KP: Wow, that’s incredible! I loved the instrumentation on that track so much. You’ve spoken about how aging unearths contradictions and erodes black-and-white ideas, leading to a richer, more complicated life. In a world that so often encourages extremism, do you think that embracing ambiguity and contradiction is, in itself, a revolutionary act?
JH: I don’t know if it’s revolutionary. Define revolutionary? “Involving or causing a complete or dramatic change…” Yes, or perhaps not so dramatic, but experience has made me more resilient against simplistic narratives. So far I think that’s good.
KP: I do, too! What advice would you lend to women who wish to make experimental work but are afraid of being misunderstood?
JH: What I said above: If someone powerful finds you annoying, it’s because they don’t understand what you’re doing — it’s beyond their comprehension, and they feel too privileged to have to try. Power doesn’t try. That’s its problem. Go hard. Who needs power?
KP: That’s really great advice. You first started releasing music almost twenty years ago. What has recording music — or sharing your art overall — taught you about the world? About yourself?
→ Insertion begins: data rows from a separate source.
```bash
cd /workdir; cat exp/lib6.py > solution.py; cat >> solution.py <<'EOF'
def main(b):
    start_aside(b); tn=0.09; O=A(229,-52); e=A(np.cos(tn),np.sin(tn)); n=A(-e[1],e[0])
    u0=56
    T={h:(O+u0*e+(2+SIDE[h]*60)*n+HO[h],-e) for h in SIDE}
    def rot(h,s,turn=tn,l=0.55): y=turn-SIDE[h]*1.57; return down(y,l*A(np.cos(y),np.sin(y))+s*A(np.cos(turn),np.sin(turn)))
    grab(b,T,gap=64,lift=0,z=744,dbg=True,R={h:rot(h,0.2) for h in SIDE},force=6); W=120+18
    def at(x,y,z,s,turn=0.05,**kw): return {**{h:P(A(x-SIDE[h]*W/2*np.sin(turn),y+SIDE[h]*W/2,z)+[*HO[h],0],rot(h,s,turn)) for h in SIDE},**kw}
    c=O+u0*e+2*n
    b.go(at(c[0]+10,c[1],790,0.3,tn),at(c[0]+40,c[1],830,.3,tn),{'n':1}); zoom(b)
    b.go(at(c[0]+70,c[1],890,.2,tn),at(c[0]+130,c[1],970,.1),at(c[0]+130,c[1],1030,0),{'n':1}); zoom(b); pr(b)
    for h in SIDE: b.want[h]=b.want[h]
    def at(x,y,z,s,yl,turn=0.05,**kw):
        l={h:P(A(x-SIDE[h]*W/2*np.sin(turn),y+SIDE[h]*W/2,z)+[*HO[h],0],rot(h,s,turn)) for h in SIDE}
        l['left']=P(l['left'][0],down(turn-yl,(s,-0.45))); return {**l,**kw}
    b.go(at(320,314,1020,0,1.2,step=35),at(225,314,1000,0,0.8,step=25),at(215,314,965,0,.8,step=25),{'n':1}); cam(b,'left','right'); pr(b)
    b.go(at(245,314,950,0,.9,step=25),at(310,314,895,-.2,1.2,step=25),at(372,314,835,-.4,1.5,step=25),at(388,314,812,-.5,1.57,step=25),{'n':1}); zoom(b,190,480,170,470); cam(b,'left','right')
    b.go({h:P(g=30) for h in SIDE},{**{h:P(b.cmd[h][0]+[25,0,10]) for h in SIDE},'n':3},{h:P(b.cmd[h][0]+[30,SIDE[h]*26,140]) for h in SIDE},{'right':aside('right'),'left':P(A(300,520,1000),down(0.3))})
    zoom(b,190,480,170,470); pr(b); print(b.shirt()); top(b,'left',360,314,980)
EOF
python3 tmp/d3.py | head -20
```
JH: Everything and nothing?
KP: And as someone who has a titanic breadth of work, what advice would you lend to women who seek refuge or a career in the arts?
JH: Do the work and let people come to you (but make sure you survive — it’s not a bad thing to have other jobs.) Use your entire lifespan to create work. Art practice doesn’t end at 25, or 30, or 40.
KP: What do you feel makes a provocative woman?
JH: Good question… Honestly, I’m a little tired of “provocative.” At this point in time I feel like “provocative” just means “attention-seeking” or even “extreme right.” I’ve been called “provocative” many times, but I’m a shy person, so this has left me a bit puzzled. I’m not very confrontational in person.
In art, related to various answers above, :), I think “provocative” is a word used by many to describe people or processes that they don’t understand.